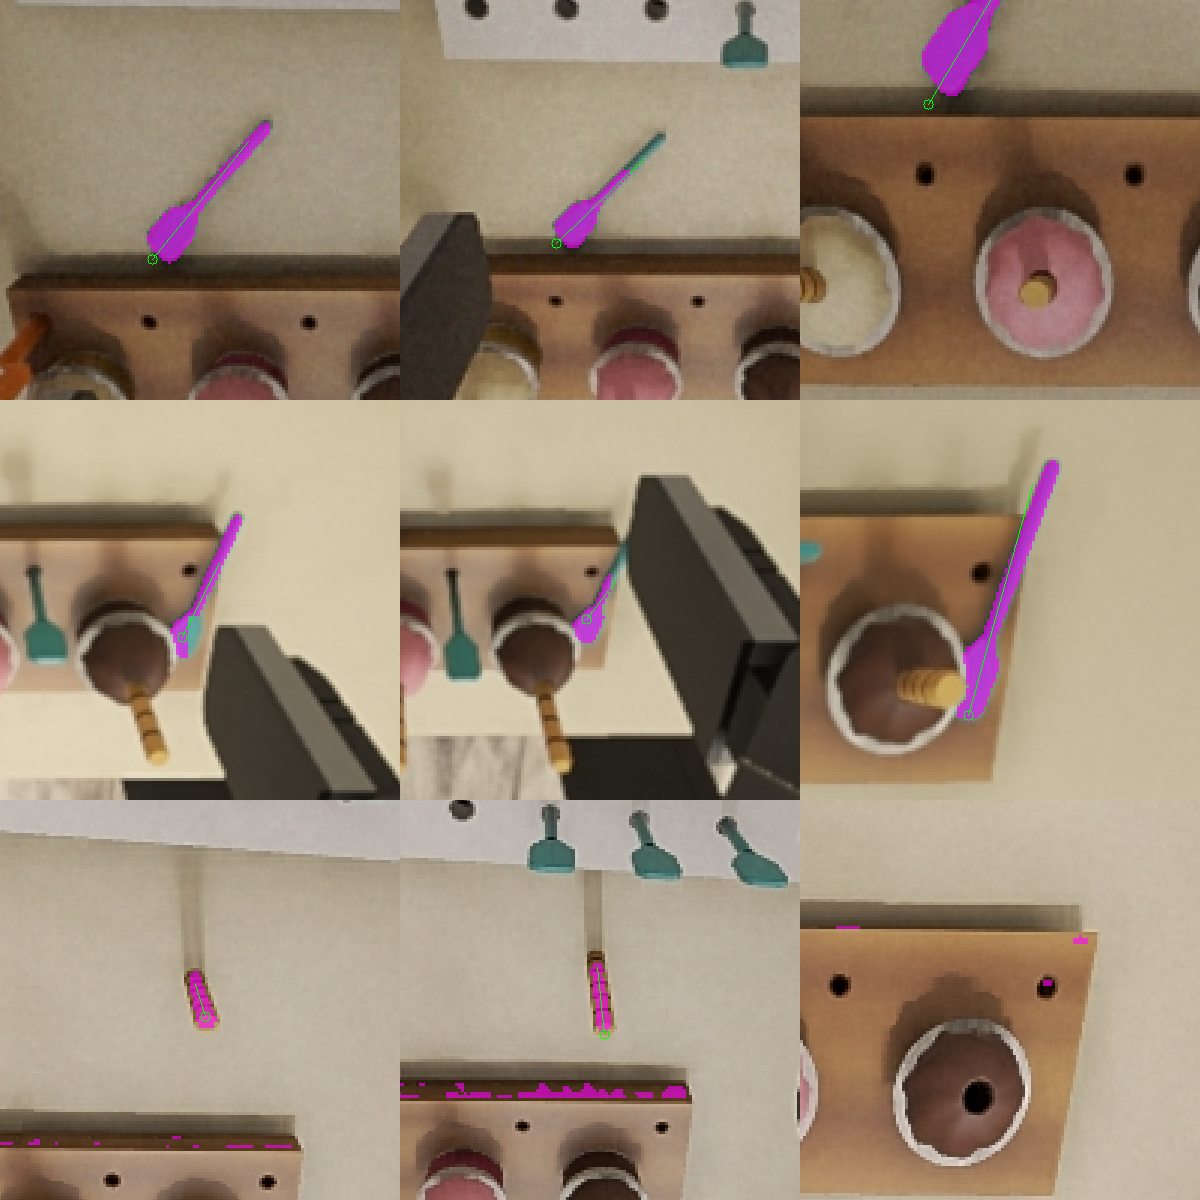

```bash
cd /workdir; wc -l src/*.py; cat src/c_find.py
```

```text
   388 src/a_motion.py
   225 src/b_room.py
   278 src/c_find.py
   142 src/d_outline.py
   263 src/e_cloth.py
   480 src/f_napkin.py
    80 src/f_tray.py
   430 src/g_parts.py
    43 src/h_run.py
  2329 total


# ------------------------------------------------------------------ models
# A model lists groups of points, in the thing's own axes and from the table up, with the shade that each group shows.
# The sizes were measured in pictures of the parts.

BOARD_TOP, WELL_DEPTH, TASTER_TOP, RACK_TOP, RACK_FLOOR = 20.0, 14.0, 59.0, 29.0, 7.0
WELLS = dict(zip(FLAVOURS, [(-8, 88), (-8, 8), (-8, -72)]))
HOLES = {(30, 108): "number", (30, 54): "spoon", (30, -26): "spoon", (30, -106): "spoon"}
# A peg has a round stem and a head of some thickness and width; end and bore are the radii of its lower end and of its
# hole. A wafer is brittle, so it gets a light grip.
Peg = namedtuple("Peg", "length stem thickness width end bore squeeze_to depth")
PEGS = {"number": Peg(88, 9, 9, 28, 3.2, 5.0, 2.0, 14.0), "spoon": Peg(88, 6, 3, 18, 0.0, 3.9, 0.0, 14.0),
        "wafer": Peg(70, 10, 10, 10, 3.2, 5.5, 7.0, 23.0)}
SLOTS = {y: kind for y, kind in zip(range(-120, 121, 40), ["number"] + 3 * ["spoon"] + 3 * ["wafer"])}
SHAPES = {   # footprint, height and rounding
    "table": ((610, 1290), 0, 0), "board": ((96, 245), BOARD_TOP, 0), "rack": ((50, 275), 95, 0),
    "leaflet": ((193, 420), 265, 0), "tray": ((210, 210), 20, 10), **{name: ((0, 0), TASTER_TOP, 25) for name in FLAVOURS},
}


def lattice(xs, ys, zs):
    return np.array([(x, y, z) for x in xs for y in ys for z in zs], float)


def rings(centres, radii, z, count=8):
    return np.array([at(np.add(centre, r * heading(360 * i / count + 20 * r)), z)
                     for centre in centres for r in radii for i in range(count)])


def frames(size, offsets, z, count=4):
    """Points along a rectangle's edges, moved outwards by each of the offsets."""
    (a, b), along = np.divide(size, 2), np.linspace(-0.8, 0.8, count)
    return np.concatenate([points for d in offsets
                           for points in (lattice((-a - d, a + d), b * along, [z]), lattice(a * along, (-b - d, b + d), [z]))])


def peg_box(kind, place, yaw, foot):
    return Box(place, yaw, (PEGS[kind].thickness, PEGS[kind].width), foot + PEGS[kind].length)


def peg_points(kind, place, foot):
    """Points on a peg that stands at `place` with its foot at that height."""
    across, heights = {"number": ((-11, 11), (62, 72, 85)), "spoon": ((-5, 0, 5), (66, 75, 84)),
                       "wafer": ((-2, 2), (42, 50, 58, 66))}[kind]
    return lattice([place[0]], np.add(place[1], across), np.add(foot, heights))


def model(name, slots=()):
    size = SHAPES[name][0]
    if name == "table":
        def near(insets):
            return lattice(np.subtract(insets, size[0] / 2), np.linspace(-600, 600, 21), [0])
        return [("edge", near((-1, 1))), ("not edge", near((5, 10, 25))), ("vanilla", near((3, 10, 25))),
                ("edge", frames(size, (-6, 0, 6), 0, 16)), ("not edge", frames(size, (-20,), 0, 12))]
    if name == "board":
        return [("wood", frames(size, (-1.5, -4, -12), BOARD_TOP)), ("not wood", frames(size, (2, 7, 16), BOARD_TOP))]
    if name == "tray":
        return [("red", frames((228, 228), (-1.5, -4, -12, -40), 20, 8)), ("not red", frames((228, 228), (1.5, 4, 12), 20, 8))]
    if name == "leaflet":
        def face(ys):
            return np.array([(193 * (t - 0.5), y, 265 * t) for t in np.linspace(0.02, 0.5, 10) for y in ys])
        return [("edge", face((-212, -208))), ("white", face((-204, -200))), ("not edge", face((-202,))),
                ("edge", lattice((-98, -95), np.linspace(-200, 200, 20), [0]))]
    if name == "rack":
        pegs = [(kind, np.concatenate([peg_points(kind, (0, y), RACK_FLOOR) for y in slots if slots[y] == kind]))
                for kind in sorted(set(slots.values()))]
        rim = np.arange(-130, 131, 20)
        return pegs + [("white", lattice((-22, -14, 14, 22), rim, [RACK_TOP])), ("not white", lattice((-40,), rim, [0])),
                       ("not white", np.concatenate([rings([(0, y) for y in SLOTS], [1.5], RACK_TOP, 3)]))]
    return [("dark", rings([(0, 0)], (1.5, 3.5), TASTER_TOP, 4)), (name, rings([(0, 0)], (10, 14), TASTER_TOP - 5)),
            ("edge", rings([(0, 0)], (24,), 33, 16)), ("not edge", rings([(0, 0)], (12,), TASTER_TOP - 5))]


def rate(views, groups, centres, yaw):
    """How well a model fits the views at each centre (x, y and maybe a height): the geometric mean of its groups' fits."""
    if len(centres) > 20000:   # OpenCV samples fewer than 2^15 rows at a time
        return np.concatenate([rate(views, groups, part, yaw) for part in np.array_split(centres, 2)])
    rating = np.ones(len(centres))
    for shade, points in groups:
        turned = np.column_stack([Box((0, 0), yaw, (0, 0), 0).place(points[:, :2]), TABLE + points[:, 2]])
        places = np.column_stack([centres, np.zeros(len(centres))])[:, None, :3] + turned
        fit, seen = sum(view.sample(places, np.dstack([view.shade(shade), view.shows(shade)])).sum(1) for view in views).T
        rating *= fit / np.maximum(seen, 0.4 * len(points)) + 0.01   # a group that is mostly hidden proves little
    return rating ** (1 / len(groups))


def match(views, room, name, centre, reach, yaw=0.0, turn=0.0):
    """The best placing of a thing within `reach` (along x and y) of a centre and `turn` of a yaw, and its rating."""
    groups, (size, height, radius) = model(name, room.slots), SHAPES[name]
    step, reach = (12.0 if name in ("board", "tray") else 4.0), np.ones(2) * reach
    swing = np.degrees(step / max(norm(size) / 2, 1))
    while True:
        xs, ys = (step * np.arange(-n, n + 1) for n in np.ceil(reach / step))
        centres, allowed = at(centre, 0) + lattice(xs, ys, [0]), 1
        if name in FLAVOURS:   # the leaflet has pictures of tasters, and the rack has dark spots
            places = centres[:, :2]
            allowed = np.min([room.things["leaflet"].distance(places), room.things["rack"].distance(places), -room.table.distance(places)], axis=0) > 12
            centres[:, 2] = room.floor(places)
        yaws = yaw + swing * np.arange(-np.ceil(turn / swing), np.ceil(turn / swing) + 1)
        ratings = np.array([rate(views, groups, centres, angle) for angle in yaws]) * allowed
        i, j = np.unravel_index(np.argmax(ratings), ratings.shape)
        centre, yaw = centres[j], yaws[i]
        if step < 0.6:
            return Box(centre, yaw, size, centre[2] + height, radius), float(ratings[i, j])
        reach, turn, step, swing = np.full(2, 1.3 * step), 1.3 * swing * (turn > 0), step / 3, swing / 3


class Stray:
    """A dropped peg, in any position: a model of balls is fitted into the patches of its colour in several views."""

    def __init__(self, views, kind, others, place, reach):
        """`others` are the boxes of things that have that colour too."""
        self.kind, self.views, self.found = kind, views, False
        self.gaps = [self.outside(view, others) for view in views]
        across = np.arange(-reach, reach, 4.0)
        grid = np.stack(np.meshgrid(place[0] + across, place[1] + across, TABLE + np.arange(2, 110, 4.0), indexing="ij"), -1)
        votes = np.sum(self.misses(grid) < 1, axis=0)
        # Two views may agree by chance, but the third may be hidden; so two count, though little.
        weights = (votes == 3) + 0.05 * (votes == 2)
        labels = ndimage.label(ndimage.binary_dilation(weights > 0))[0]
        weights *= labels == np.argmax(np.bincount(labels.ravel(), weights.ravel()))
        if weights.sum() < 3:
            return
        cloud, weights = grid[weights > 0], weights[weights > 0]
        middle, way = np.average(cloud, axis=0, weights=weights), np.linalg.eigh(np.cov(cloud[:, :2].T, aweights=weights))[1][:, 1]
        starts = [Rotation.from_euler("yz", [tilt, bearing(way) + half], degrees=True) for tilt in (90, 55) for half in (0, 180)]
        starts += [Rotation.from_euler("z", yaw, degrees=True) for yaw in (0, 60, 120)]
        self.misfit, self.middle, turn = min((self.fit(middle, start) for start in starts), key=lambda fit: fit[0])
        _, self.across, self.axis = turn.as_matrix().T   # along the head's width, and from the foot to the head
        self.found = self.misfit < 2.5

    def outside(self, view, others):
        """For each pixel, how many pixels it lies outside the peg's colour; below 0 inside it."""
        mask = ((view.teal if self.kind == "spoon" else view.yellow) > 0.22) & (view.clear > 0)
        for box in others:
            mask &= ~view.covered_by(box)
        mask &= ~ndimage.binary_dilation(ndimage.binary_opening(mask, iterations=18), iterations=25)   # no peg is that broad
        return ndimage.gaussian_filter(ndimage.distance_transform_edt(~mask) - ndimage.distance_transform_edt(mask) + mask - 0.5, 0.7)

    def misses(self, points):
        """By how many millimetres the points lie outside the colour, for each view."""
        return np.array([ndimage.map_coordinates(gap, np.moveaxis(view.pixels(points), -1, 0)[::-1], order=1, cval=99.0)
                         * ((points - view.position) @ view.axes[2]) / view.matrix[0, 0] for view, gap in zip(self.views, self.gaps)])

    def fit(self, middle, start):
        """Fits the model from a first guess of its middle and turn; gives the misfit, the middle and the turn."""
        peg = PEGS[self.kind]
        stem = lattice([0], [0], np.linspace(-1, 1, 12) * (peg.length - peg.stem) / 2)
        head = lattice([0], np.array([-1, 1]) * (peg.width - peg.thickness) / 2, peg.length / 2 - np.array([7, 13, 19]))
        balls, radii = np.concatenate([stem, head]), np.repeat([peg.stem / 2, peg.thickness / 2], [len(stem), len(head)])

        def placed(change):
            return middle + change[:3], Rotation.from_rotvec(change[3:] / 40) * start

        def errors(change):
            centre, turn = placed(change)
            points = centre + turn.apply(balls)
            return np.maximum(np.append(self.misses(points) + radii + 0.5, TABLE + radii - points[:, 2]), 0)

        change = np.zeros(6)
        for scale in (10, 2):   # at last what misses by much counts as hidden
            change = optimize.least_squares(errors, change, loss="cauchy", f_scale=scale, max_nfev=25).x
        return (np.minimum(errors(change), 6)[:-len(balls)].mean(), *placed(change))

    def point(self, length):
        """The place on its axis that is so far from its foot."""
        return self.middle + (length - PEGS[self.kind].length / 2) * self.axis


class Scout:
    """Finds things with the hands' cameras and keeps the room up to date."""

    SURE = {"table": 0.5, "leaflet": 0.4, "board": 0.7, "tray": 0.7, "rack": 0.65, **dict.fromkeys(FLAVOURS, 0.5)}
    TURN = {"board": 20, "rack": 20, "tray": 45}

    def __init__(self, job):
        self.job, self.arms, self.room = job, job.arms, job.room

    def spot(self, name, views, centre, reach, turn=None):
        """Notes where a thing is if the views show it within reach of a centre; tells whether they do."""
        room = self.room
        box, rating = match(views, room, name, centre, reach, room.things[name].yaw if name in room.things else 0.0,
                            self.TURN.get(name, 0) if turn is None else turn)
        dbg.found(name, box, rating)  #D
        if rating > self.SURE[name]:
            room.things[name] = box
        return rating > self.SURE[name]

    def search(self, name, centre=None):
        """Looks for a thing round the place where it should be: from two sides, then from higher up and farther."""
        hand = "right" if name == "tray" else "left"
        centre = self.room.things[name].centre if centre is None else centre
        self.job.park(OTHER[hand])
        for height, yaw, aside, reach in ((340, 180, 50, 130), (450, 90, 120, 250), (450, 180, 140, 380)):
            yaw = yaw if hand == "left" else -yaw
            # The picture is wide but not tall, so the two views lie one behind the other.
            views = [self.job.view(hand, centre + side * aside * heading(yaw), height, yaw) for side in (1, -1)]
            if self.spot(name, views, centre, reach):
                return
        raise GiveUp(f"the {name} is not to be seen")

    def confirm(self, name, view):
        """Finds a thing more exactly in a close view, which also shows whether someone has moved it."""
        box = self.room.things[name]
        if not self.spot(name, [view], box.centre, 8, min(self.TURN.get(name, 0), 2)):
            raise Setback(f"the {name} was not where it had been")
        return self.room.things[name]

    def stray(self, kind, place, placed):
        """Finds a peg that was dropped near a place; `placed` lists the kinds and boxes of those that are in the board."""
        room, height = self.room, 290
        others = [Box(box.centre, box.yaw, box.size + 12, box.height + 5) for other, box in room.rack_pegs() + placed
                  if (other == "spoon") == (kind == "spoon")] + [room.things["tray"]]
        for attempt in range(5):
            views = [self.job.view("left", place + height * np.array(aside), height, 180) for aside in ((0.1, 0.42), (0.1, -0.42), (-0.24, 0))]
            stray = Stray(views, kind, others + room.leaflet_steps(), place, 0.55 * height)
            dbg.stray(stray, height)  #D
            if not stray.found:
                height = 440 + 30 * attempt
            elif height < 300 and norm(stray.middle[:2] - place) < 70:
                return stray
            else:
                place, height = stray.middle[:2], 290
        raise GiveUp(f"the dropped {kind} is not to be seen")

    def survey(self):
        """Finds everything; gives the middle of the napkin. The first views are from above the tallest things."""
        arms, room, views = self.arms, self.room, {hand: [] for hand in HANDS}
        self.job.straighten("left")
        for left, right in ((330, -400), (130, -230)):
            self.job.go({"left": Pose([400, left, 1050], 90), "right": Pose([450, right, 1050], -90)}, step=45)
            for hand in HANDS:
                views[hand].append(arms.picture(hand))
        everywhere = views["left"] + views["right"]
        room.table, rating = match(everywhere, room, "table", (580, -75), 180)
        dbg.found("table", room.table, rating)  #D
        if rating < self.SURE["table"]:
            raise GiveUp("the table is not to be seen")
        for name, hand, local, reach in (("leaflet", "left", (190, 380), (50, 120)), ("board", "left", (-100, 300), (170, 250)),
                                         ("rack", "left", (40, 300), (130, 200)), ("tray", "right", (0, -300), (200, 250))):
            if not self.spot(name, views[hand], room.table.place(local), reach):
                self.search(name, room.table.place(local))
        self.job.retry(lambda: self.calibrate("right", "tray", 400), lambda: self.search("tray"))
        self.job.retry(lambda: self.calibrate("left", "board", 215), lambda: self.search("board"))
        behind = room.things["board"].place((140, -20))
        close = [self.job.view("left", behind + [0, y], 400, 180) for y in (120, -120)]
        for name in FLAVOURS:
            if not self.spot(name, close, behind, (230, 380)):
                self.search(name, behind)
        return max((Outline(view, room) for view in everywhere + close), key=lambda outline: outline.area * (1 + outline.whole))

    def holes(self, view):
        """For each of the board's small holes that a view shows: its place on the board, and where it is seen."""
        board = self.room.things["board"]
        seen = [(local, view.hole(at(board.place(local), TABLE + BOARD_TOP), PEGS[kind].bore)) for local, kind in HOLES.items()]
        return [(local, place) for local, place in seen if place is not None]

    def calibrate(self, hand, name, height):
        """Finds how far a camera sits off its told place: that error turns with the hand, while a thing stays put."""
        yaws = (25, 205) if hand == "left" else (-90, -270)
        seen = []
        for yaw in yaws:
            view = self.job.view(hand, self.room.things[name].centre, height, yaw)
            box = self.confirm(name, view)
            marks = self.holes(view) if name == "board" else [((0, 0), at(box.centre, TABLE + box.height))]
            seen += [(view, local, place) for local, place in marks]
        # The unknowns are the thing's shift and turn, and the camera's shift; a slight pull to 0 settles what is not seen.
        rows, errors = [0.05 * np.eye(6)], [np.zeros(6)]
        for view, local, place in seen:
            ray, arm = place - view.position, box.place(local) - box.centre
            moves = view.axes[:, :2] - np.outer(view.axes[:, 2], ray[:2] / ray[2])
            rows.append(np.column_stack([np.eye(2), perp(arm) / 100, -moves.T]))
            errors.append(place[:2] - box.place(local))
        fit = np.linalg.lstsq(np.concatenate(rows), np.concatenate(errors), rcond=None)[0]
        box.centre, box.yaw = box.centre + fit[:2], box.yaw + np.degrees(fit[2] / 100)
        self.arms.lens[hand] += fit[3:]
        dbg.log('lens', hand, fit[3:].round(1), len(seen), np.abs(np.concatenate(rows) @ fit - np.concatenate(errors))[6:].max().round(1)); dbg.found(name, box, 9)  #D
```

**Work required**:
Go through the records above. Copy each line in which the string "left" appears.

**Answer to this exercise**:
        hand = "right" if name == "tray" else "left"
            yaw = yaw if hand == "left" else -yaw
            views = [self.job.view("left", place + height * np.array(aside), height, 180) for aside in ((0.1, 0.42), (0.1, -0.42), (-0.24, 0))]
        self.job.straighten("left")
        for left, right in ((330, -400), (130, -230)):
            self.job.go({"left": Pose([400, left, 1050], 90), "right": Pose([450, right, 1050], -90)}, step=45)
        everywhere = views["left"] + views["right"]
        for name, hand, local, reach in (("leaflet", "left", (190, 380), (50, 120)), ("board", "left", (-100, 300), (170, 250)),
                                         ("rack", "left", (40, 300), (130, 200)), ("tray", "right", (0, -300), (200, 250))):
        self.job.retry(lambda: self.calibrate("left", "board", 215), lambda: self.search("board"))
        close = [self.job.view("left", behind + [0, y], 400, 180) for y in (120, -120)]
        yaws = (25, 205) if hand == "left" else (-90, -270)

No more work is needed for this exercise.